La piste est d'abord très large et bien stabilisée. De nombreux engins de chantier attestent du fait que le goudronnage est prévu pour bientôt. Mais petit à petit les choses se dégradent : chaussée plus étroite, ponts en bois au lieu d'être en béton... Les villages traversés se composent de maisons en bois et ne respirent guère l'opulence.

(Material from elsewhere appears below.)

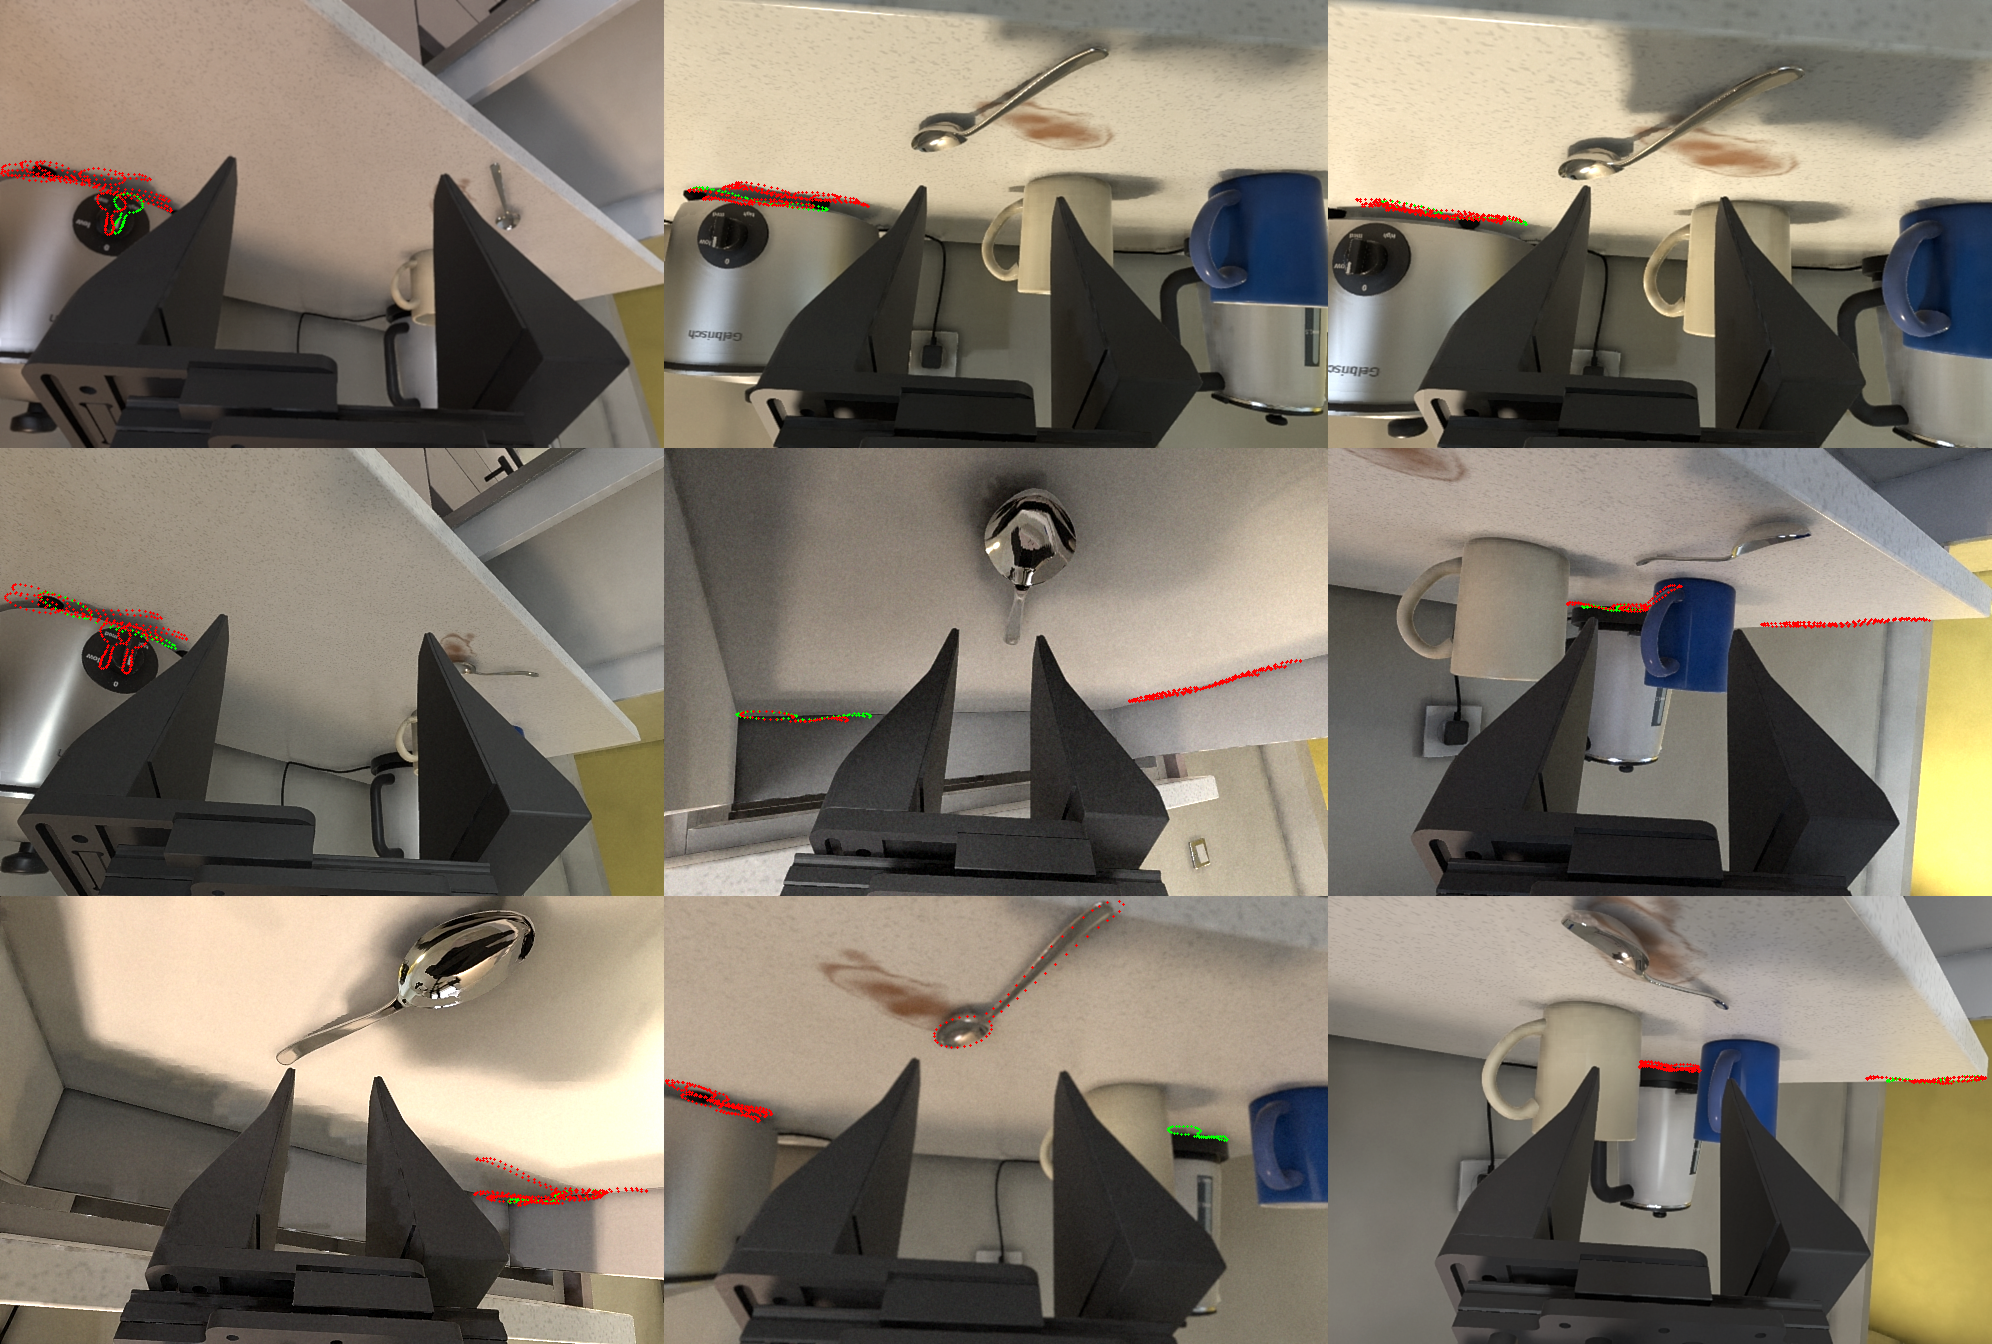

Devant nous, soudain, un pick-up en travers de la route : il n'a plus de roue à l'avant gauche. Le conducteur nous explique qu'il l'a perdue en roulant. Enfin, perdue, c'est une façon de parler puisqu'elle se trouve maintenant dans la benne. Par contre, l'écrou qui la maintenait en place a disparu. Rémi regarde.
- Vous avez aussi perdu le système de freinage ? S'étonne-t-il.
- Non, répond l'autre très calmement, il n'y en avait pas. Je l'ai enlevé...
Evidemment, tout le monde sait que les freins ne servent à rien sur un véhicule, surtout à l'avant !
Une grande zone au nord de Macapá est "terre indigène". L'arrêt y est interdit. Pour protéger les indiens qui y vivent, sans doute. Mais ils n'ont pas besoin de notre passage pour être pollués par la civilisation : ici comme ailleurs, les antennes satellite sont nombreuses.
La forêt se fait de plus en plus envahissante. Plus dense aussi. Elle semble même impénétrable. La nuit tombée, toutes sortes de bruits s'élèvent autour de notre petit fourgon stationné au pied d'arbres gigantesques. La vie semble grouiller partout.
A Oiapoque, nous nous mettons en quête de la barge qui doit nous faire traverser le fleuve. Car il y en a une, même si la gendarmerie de Cayenne nous a soutenu le contraire. Mais c'est vrai qu'elle se trouve au Brésil...
Après quelques heures de recherche, il faut bien se rendre à l'évidence : la barge existe bel et bien mais comme il y en a une seule les prix sont ahurissants. On nous annonce en effet 160 € pour une traversée qui ne devrait pas excéder une heure de temps, alors que les quarante heures de Belém à Macapá nous avaient coûté à peine 136 €... Rémi réussit malgré tout à faire un peu baisser le tarif. Ce sera "seulement" 130 €. Ou plutôt 145 USD puisque c'est la seule monnaie dont nous disposons. Départ prévu le lendemain après-midi.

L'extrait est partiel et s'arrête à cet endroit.